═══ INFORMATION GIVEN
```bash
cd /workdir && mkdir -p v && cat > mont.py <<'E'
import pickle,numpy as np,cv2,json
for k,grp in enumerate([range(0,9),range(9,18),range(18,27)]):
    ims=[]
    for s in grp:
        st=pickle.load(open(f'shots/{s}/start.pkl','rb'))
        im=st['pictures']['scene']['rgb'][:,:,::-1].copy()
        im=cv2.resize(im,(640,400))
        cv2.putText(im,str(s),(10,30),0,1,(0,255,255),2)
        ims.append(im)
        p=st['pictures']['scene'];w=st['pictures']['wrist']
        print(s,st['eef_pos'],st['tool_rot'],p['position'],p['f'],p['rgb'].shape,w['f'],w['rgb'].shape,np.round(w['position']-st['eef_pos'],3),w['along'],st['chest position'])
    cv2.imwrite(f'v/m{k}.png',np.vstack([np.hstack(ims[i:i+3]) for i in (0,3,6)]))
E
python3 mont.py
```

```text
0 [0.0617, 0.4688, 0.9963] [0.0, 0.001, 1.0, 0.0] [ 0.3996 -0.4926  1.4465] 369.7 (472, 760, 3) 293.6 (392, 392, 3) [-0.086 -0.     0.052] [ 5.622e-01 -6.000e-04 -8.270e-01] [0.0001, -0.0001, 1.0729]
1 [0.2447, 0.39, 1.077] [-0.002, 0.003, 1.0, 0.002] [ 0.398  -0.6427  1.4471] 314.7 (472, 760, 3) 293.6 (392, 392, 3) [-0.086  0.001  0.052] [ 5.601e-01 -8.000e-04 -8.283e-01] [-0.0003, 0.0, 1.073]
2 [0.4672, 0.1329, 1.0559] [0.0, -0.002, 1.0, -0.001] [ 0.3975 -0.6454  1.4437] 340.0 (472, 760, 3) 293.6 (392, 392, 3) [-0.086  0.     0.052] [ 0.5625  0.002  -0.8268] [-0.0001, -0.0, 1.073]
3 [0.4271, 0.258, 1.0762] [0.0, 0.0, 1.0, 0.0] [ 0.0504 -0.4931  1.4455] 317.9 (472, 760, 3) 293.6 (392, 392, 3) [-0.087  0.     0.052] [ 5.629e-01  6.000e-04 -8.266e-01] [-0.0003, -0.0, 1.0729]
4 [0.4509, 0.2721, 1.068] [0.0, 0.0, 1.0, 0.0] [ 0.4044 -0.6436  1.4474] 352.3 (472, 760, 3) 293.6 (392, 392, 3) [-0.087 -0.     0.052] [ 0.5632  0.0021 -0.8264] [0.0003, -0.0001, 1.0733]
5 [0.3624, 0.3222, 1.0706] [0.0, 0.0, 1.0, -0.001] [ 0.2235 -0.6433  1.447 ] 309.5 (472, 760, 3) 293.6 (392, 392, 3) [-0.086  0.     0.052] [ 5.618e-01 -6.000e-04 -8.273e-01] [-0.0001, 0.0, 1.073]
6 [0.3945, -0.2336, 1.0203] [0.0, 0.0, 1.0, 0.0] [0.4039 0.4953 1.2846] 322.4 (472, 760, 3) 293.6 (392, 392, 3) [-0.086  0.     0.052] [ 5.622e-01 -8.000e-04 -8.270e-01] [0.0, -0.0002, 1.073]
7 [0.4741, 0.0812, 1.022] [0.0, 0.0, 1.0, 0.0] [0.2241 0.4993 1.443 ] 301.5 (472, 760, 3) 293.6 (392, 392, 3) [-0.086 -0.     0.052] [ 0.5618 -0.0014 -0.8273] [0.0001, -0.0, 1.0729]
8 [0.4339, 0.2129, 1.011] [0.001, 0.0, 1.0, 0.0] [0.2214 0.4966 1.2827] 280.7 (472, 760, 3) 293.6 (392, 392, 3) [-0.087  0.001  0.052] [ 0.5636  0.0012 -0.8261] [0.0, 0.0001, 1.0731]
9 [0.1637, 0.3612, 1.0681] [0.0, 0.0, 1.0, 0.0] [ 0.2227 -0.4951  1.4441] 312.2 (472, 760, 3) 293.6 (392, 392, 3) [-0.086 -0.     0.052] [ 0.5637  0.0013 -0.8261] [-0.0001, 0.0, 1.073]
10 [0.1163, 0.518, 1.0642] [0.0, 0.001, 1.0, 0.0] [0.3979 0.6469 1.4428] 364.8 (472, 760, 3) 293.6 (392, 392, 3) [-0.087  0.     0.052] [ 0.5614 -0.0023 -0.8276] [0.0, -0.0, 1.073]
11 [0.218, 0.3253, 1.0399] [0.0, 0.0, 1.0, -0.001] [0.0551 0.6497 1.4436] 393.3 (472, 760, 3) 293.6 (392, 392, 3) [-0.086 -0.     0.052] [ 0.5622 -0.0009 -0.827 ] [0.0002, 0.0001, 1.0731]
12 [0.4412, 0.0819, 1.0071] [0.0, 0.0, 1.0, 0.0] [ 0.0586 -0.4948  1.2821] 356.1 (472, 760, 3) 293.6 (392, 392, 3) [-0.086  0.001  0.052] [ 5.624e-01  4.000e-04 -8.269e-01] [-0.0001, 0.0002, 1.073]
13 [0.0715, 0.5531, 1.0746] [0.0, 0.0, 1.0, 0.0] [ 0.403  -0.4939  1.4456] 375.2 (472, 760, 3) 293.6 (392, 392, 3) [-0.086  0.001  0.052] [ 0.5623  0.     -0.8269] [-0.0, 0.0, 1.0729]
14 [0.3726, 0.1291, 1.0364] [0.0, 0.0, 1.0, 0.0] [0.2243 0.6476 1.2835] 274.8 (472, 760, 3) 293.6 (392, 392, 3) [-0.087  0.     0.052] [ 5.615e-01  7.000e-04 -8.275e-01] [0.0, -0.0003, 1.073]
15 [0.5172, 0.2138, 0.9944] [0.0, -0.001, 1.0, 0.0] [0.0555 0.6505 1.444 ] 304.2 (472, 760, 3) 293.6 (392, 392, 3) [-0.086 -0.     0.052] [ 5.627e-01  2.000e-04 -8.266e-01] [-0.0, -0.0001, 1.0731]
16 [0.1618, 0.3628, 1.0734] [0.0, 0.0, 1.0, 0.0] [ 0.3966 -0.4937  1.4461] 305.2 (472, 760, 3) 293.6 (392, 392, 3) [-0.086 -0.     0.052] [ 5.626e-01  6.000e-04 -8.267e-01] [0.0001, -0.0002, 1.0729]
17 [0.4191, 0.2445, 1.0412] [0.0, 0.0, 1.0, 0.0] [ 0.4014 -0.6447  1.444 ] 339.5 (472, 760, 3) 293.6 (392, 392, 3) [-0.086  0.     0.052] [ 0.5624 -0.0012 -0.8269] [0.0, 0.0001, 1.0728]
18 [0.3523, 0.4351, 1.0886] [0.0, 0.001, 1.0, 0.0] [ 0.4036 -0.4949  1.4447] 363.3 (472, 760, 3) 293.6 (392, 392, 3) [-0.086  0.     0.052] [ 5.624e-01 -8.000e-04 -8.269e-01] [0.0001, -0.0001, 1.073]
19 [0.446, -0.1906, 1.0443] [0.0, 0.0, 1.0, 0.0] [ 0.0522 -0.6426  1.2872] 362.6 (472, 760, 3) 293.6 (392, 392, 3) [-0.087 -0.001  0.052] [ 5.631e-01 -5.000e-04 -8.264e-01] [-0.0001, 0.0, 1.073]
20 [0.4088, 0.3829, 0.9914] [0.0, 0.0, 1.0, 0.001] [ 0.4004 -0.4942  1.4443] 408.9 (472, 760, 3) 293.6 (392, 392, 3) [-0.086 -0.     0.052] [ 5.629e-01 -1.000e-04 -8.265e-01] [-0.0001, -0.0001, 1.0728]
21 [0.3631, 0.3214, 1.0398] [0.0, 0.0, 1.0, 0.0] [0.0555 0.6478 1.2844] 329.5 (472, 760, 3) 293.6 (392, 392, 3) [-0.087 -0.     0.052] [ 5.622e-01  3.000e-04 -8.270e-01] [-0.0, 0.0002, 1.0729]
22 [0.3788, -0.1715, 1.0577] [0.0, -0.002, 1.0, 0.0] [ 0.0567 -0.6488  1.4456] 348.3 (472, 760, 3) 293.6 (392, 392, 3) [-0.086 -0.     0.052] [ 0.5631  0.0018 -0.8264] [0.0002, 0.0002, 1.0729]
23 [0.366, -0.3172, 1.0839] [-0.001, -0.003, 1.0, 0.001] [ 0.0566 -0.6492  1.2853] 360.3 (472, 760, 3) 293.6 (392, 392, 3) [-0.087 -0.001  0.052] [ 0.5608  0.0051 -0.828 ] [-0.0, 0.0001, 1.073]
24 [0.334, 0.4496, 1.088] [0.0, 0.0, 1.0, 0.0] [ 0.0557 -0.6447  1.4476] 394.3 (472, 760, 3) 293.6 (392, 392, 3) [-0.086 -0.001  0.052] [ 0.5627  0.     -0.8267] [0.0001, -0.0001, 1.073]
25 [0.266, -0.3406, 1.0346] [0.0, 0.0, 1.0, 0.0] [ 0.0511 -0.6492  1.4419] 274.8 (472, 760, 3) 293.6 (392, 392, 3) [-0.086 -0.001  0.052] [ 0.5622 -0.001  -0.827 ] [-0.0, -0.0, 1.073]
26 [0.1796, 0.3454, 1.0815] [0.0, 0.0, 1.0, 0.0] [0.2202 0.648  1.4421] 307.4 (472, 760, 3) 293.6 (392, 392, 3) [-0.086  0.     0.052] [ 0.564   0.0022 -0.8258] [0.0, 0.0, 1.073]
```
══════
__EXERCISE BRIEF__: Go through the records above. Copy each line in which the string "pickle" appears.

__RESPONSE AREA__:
import pickle,numpy as np,cv2,json
        st=pickle.load(open(f'shots/{s}/start.pkl','rb'))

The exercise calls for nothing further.